For example, the dominant narrative framework for making sense
of events within the British Conservative Party, following the 1992
election, can be expressed in terms of a ‘leadership crisis’. Political
journalists—encouraged by Thatcherite elements in the Conservative
Party, resentful of their leader’s abrupt dismissal from office—told a
continuing story of John Major’s buffeting by the harsh winds of
political misfortune. The ‘story’ of the Labour Party over the same
period, on the other hand, was the relatively positive one of
modernisation and renewal. When Labour leader John Smith died
suddenly on May 12, 1994, media coverage of his success in
transforming the party’s image and improving its ‘electability’ was
uniformly positive. Tony Blair’s election as Labour leader on July 21
that year took place in an atmosphere of euphoric endorsement of
his abilities, shared even by such formerly right-wing organs as the
London Evening Standard.
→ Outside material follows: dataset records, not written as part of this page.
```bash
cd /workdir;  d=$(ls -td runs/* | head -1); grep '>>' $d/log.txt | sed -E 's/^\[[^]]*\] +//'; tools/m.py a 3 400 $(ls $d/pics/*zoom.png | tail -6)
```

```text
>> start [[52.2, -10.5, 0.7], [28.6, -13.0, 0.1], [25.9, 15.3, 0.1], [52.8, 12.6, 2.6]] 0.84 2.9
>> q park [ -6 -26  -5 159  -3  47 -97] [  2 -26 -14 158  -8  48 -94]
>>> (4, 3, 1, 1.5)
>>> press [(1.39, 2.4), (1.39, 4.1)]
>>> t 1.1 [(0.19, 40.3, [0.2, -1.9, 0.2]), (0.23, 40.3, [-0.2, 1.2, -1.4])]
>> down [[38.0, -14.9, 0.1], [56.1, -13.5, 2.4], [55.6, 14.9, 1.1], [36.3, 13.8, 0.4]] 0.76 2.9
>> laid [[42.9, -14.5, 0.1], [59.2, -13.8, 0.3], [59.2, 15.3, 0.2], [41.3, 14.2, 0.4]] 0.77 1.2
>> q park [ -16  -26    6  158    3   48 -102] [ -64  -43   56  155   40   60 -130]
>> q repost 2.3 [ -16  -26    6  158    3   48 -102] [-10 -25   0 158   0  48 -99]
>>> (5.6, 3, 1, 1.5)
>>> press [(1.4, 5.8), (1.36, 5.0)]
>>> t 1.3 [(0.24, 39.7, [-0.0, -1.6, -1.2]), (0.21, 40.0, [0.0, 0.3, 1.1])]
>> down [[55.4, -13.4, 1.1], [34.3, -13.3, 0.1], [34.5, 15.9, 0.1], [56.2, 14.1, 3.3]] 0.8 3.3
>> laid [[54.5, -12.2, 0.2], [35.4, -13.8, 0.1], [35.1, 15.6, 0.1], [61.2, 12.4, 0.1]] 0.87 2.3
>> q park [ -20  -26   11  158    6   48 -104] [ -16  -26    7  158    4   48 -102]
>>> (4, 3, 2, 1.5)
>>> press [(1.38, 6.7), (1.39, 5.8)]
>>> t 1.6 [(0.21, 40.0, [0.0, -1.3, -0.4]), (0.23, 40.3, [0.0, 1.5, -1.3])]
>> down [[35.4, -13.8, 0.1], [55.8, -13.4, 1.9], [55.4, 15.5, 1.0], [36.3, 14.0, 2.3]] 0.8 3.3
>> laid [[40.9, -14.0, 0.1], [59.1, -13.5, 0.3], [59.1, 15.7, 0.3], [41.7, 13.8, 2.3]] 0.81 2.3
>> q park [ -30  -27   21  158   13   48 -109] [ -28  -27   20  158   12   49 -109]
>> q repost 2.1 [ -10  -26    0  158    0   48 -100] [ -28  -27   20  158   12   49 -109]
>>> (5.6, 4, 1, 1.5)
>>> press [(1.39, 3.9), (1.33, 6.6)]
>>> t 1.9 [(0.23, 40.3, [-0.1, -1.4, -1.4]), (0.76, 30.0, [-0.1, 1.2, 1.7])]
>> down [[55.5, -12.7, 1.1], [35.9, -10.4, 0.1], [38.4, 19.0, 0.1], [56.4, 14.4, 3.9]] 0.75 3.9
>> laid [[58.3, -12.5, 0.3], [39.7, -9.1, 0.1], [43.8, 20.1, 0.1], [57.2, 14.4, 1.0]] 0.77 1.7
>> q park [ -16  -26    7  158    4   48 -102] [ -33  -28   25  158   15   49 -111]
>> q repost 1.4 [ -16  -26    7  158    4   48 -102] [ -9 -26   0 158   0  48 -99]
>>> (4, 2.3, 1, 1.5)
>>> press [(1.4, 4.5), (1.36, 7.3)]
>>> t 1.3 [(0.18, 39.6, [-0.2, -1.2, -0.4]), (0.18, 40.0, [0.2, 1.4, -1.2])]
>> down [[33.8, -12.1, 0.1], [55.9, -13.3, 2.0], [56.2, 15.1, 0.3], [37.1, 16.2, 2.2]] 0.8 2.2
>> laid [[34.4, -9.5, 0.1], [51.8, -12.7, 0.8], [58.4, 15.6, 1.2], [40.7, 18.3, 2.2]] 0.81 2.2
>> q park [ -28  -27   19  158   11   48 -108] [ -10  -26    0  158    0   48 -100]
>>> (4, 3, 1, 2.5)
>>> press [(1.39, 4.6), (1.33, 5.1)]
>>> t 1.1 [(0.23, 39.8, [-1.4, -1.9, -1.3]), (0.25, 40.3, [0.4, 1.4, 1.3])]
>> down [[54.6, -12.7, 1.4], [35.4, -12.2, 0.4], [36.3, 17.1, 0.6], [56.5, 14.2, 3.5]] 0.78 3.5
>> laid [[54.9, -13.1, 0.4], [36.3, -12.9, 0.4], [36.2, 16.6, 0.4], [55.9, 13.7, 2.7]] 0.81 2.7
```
Journalists also appreciated New Labour’s
skill in public relations and news management, and the invincibility
of Labour’s ‘spin doctors’ (see Chapter 7) became a powerful narrative
framework in the media’s making sense of Labour’s transition to an
electable government. The Conservatives, meanwhile, were dogged
from 1994 onwards not only by having all that they said and did
interpreted as part of the ongoing leadership crisis, but by the
developing narrative of sleaze, which added corruption and moral
hypocrisy to the party’s perceived problems. From ‘leadership crisis’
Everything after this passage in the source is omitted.